While Saddam did use some of the revenue from “illegal” (i.e., not authorized by the UN) oil sales to Syria and elsewhere to purchase weapons, the United States never presented any evidence that such purchases amounted to “billions of dollars.” The U.S. position appeared to be that as long as Saddam spent a single cent on weapons, the United States was blameless for the devastation from its “siege warfare” tactics.
After human-rights advocates had harshly condemned sanctions on Iraq for almost a decade, the sanctions suddenly morphed into a causus belli. At a March 27, 2003, joint press conference for Bush and Britian’s prime minister, Tony Blair, Blair declared,
Over the past five years, 400,000 Iraqi children under the age of five died of malnutrition and disease, preventively, but died because of the nature of the regime under which they are living. Now, that is why we’re acting.
Progressive editor Matthew Rothschild observed that Bush and Blair “refuse to acknowledge any responsibility for those deaths and instead seize upon them simply to justify their war of aggression.”
After the war started, the suffering caused by sanctions became further proof of Saddam’s depravity. In a March 25, 2003, press conference announcing plans for humanitarian aid after the Iraq War, Andrew Natsios, administrator for the Agency for International Development, declared,
There has been a water issue, and I am not sure everybody entirely understands this. It predates the war. Water and sanitation are the principal reasons children have died at higher rates than they should have for a middle-income country…. It is a function of a deliberate decision by the regime not to repair the water system or replace old equipment with new equipment, so in many cases people are basically drinking untreated sewer water in their homes and have been for some years.
In reality, the United States government perennially blocked the importation of the necessary equipment and supplies to repair the water system — as if it were a “dual use” because of the possibility that Iraqi soldiers would get glasses of water from the repaired systems.
From 1991 through the end of 2002, 8,924 people were killed in attacks by international terrorists, according to the U.S. State Department. The sanctions on Iraq may have killed more than 50 times as many civilians as did terrorists during a time when terrorism was supposedly one of the gravest threats to humanity.
During the 2000 election campaign, Bush criticized the Clinton administration for failing to keep sanctions as tight as possible. In the lead-up to the war, he frequently relished recounting the details of Saddam’s brutality, especially the alleged gas attacks against Kurdish villages that, according to Bush, “killed or injured at least 20,000 people, more than six times the number of people who died in the attacks of September the 11th.” (It is unclear whether it was the Iraqis or the Iranians who actually carried out the gas attacks.)

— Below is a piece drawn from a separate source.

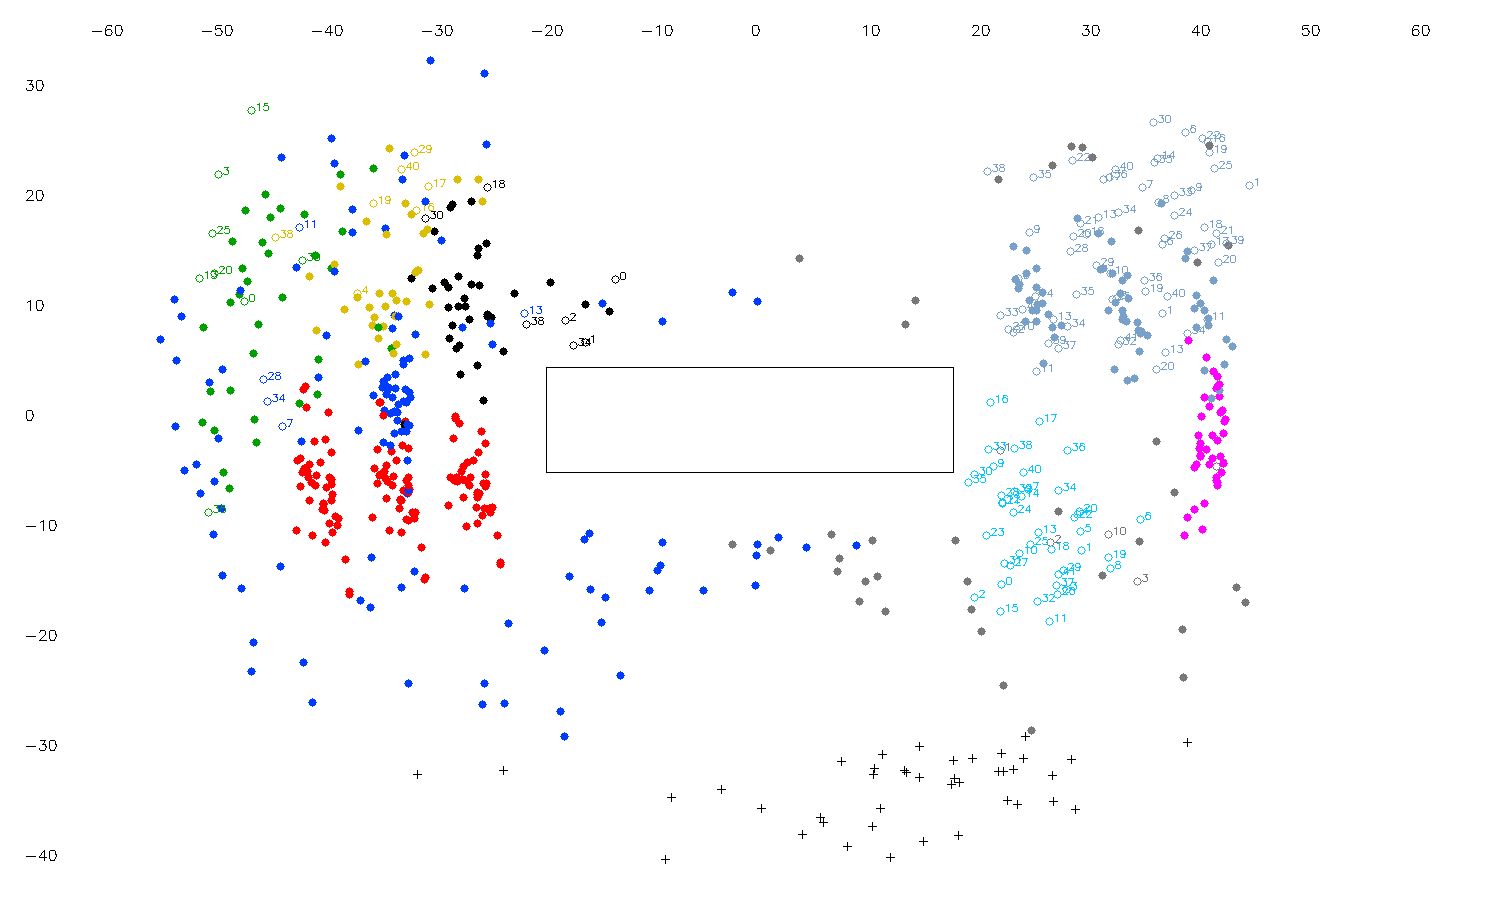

But far more Iraqi children were killed by sanctions after Bush’s inauguration on Janu ary 20, 2001, than Saddam killed in his alleged gas attacks on the Kurds. If the estimate of 500,000 dead as a result of sanctions is correct, that would be the equivalent of snuffing out the lives of all the babies and young children in Montana, Wyoming, South Dakota, and North Dakota.
The fact that bin Laden greatly exaggerated the sanctions death toll does not absolve the U.S. government. Within a year or two after the end of the Gulf War, it should have been obvious that sanctions would neither turn Saddam into a Boy Scout nor bring him to his knees. The U.S. government knew the sanctions were scourging the Iraqi people. Three U.S. presidents escaped any liability for the Iraqi deaths caused by U.S. policy. The people who worked in the World Trade Center may not have been so lucky.
Rather than continue to pirouette on the world stage as a great benefactor, the Bush administration should open the files and let everyone learn what the U.S. government knew — and when it knew it — about the devastation sanctions wreaked upon Iraq. This information could provide a healthy antidote against future salvation manias by American presidents.